ISSN (Print): 1570-1808
ISSN (Online): 1875-628X

Research Article

In silico Investigation of Caged Xanthone Compounds Isolated from Cratoxylum sumatranum Stem Bark against Entamoeba histolytica Enzymes

Author(s): Achmad Fuad Hafid*, Defi Kartika Sari, Fendi Yoga Wardana, Mohammad Rizki Fadhil Pratama, Lidya Tumewu, Hilkatul Ilmi, Adita Ayu Permanasari, Hanifah Khairun Nisa and Aty Widyawaruyanti

Volume 21, Issue 12, 2024

Published on: 05 October, 2023

Page: [2423 - 2437] Pages: 15

DOI: 10.2174/1570180820666230818140501

Price: $65

Abstract

Background: Amoebiasis is caused by Entamoeba histolytica, a pathogenic species living on human colon tissues. Metronidazole is currently used for the treatment of amoebiasis, but resistance of E. histolytica to the use of such treatment has been reported. Therefore, the development of new antiamoebic drugs is still very much needed for clinical treatment. Preliminary research on extract and fractions from Cratoxylum sumatranum stem bark has shown their anti-amoebic activity. Two compounds from the cage xanthone groups, cochinchinoxanthone and cochinchinone D, have been isolated from the active fraction of C. sumatranum stem bark.
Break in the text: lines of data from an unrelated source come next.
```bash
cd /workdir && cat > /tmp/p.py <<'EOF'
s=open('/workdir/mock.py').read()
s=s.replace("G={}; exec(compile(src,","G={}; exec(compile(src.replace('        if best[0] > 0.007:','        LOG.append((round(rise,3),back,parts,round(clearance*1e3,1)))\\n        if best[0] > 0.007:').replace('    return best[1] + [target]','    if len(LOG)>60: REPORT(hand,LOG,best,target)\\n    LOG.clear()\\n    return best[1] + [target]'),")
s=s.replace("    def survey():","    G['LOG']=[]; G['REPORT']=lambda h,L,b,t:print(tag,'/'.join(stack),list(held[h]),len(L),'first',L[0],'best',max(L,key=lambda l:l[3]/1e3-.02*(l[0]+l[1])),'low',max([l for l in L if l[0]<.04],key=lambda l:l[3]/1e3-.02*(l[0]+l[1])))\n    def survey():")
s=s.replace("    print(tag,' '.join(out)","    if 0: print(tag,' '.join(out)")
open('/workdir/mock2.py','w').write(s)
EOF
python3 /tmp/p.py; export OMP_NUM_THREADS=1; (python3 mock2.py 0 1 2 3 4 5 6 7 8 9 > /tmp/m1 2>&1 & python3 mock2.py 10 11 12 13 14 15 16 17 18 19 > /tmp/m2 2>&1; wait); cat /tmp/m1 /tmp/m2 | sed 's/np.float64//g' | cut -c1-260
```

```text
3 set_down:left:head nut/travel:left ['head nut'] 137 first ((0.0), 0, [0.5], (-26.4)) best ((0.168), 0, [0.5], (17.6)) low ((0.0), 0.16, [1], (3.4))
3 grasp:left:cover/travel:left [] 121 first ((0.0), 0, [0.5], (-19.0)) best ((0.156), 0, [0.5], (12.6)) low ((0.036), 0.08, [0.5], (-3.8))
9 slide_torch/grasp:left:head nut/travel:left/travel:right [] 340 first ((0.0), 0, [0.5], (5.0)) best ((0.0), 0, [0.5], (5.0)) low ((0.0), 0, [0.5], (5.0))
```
Objective: This study aimed to investigate the anti-amoebic activity of the two known compounds against E. histolytica.

Methods: The in silico method used was molecular docking with several receptors, including thioredoxin reductase, triose phosphate isomerase, pyruvate ferredoxin oxidoreductase, Giardia fructose-1,6- bisphosphate aldolase, serine acetyltransferase, and phosphoserine phosphatase. The prediction of ADMET properties was also carried out for both the compounds.

Results: The results showed cochinchinone D to have a higher binding affinity to thioredoxin reductase, pyruvate ferredoxin oxidoreductase, and Giardia fructose-1,6-bisphosphate aldolase receptors than cochinchinoxanthone. In contrast, cochinchinoxanthone bound better to the triose phosphate isomerase and phosphoserine phosphatase receptors, while both exhibited the same affinity for serine acetyltransferase. In general, the two compounds were also found to have similar ADMET profiles.

Conclusion: In conclusion, caged xanthone compounds from C. sumatranum have the potential to be developed as anti-amoebic agents against E. histolytica through the mechanism of inhibition of these enzymes.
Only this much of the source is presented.